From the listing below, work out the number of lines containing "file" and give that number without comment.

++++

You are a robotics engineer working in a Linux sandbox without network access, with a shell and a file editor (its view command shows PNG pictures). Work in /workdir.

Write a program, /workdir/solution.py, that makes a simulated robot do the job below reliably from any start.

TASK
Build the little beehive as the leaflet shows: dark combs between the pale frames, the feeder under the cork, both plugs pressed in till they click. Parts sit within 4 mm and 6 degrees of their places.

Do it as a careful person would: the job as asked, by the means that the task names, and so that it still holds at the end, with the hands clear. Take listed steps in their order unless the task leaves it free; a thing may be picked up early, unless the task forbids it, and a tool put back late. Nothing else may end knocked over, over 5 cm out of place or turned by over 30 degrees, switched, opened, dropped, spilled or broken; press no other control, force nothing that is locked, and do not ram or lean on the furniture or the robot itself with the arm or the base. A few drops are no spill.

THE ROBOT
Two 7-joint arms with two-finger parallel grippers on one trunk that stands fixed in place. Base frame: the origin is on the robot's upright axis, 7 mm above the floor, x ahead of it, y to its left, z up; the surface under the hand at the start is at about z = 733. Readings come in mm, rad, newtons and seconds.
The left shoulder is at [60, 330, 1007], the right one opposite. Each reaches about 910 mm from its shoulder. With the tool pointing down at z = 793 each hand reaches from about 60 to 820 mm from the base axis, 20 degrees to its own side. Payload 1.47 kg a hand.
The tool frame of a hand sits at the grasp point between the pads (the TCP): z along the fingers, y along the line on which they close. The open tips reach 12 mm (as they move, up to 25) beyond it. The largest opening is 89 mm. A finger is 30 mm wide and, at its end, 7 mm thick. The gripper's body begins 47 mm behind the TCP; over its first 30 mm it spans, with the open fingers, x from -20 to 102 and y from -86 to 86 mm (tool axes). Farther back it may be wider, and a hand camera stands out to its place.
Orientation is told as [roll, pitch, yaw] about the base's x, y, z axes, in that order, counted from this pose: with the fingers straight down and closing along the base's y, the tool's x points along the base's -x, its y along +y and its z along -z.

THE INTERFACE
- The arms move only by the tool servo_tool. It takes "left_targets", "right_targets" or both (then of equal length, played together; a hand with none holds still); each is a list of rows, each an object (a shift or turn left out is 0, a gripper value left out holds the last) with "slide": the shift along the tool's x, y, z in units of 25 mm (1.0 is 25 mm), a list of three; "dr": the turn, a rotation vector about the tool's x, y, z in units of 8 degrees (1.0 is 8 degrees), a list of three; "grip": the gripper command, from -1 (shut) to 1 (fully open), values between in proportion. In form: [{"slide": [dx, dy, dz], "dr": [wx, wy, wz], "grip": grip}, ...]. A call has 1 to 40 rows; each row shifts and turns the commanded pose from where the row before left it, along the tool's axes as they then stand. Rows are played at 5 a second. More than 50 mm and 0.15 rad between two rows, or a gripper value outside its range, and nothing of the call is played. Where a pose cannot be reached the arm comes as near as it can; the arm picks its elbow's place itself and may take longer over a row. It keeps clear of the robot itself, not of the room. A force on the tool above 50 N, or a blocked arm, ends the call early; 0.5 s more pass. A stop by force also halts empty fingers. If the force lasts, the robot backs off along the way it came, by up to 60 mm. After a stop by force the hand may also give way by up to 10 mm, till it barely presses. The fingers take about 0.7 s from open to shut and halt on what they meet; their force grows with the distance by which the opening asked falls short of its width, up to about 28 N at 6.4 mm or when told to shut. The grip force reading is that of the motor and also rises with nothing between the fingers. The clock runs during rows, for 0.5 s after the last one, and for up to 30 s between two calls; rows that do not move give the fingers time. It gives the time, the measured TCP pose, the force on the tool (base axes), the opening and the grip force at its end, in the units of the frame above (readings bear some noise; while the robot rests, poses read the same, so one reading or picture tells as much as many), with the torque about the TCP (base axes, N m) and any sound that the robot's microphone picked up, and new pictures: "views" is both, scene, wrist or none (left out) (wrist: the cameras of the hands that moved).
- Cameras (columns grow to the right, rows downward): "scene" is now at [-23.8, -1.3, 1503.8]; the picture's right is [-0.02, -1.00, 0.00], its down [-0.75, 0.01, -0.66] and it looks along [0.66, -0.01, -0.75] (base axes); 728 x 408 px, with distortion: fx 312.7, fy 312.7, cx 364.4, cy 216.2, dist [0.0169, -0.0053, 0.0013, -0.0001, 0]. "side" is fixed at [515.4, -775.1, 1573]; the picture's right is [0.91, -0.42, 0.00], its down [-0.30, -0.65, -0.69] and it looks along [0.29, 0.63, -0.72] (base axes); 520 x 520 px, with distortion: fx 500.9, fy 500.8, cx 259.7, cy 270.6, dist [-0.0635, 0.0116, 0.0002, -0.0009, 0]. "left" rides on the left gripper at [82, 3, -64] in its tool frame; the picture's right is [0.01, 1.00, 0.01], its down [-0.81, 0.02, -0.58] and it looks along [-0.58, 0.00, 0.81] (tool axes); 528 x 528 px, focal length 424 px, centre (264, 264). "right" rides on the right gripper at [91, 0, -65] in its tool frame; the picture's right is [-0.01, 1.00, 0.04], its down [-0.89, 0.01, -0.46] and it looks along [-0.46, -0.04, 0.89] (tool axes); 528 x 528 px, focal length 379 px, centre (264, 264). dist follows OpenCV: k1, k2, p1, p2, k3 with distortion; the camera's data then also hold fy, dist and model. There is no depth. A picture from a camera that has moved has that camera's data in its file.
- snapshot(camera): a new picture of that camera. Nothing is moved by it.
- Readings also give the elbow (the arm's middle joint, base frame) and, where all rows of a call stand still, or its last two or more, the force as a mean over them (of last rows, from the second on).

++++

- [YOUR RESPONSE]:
2